U.K .(di Atanasio Basile Pizzi) – Quando si indossa uno dei vestiti nuzioli caratteristici delle macroaree della regione storica Arbëreshë, è indispensabile, a meno di non voler giocare con le proprie radici culturali, sapere che quell’atto riassume la storia, il presente e il futuro di un popolo, che rimane legato a un’identità culturale, tramandate attraverso quella vestizione e i conseguenti gesti di portamento.
Avviare una trattazione e indicare cosa sia auspicabile fare e non fare, sarebbe troppo semplice e conveniente per quanti si addobbano, dicendo di vestire “stoljith Arbëreshë” e non lo fanno, anzi, per ogni figura di genere vestita bene, ne corrispondono almeno una dozzina “ghë setë”, senza garbo, coerenza e completezza dell’ apparire.
Il costume tipico è la trattazione di valori cristiani e pagani profondi, un messaggio per lo sposo e le genti della comunità, è credenze in ordine di valori inscindibili.
Il giorno delle nozze, un tempo, rappresentava l’inizio di una nuova generazione, un nuovo gradino aggiunto all’ultimo dove si stazionava, il passaggio di testimone di valori e credenze antichissime; il costume è la vetrina di tali auspici e le movenze davano il senso della vita e la via migliore per affrontarla.
Queste sono state da sempre abbarbicate e sintetizzate nella scelta delle stoffe e dei colori, la manifattura di ogni elemento, ogni piccolo particolare indispensabile a coprire il corpo della donna; essa rappresentava la natura, la terra florida per generare, gli indumenti rappresentavano la storia, ogni suo gesto era messaggio, un invito a produrre ed augurare domani prolifici, per il gruppo familiare che andava a formarsi, sintetizzati dal manufatto che veniva valorizzato dal modo in cui veniva indossato ed esposto.
Zoga, sutanini, gipuni, merletto, Kesa, shiali, le mille pieghe, i ricami, la scelta dei colori predominanti e ogni genere apparato o episodio sartoriale/artigiane indossato è messaggio.
Tali rimangono le gesta di piegare, l’arrotolare o il posizionare le vesti prima, durante e dopo la funzione religiosa.
Ogni cosa ha un senso e un tempo attraverso il quale apparire in forma pubblica o privata, certamente non è coerente ad esempio alzare la zoha davanti al marito, mentre si è sull’altare della chiesa davanti al prete, l’ “indumento arrotolato” non va posto mai pubblicamente in quanto è indice di fertilità pronta, piacere da condividere, intimità estrema; cosi come non si deve mai, pubblicamente sollevare il “padre” che non deve essere usato con imprudenza, facendo intravedere il bianco candore della “ligna”.

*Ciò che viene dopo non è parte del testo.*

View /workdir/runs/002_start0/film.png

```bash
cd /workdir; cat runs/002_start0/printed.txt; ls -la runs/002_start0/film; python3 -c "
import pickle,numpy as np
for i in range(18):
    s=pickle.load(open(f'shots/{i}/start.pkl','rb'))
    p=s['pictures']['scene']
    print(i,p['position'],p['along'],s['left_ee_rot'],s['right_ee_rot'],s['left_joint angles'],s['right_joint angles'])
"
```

Cosi come le bretelle del “Suttanino” non si devono intrecciare o stare sullo stesso piano di quelle che sostengono la “Zoga” ne tantomeno indossare un “Gipuno” corto che non descriva le linee tipiche della doga pontificale, la stessa sibtetizzata attraverso linee costruite tra la parte sommitale del capo e la costruzione della pettinatura su cui va depositata la “Kesa”.
Questi sono alcuni dei messaggi che il costume tipico Arbëreshë, deve inviare e purtroppo non avendo consapevolezza di cio che esso conserva gelosamente nelle diplomatiche create dai saggi esecutori di quelle vesti, è come possedere una ricchezza inestimabile e nel contempo vivere in un’isola i cui conviventi sono generi che attendono solo di agredirti, al fine di cibarsi delle povere resta.